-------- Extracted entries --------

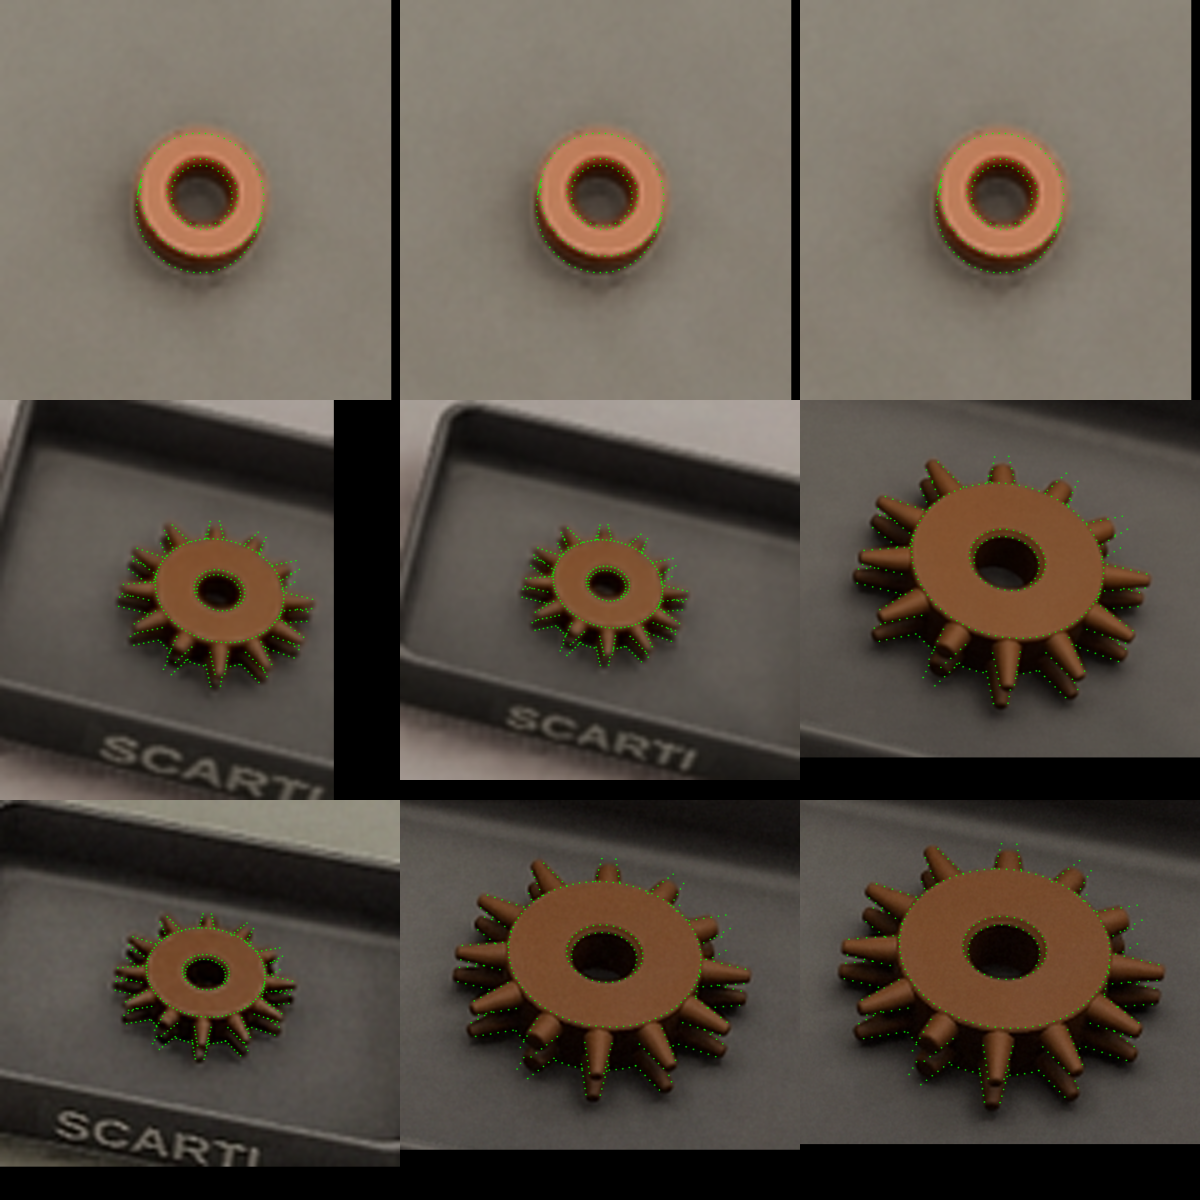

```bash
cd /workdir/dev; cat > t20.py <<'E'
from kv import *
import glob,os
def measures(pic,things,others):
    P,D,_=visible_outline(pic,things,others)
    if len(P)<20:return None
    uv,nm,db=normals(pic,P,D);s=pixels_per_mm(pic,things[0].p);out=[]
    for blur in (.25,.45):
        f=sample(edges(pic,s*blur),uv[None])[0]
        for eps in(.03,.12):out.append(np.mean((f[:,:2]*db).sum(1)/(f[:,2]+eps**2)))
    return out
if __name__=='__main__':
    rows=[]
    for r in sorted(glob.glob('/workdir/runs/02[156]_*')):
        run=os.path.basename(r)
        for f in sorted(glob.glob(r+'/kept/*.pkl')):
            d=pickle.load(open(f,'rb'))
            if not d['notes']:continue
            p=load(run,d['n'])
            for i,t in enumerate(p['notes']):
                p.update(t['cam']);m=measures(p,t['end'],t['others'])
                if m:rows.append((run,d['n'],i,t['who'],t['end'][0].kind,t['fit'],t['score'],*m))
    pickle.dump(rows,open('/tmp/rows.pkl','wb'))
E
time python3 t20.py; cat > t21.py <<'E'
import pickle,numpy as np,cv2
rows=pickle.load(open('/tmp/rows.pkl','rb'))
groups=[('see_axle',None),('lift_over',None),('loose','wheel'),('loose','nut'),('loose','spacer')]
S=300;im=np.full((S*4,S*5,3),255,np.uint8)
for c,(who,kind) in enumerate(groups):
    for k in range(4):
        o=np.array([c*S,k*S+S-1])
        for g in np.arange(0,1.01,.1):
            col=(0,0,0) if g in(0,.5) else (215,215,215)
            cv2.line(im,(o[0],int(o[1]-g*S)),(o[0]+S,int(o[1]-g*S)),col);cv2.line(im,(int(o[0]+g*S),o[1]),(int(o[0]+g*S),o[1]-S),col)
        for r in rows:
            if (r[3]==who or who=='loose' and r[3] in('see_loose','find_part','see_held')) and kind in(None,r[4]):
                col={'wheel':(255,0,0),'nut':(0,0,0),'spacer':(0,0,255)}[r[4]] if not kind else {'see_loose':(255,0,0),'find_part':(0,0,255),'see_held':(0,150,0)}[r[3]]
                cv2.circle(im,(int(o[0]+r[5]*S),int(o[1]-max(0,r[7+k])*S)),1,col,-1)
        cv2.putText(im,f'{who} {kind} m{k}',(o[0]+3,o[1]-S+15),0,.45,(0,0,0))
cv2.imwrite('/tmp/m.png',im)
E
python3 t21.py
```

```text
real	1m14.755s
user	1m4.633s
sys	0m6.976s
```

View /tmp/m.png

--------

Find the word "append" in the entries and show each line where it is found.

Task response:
        for eps in(.03,.12):out.append(np.mean((f[:,:2]*db).sum(1)/(f[:,2]+eps**2)))
                if m:rows.append((run,d['n'],i,t['who'],t['end'][0].kind,t['fit'],t['score'],*m))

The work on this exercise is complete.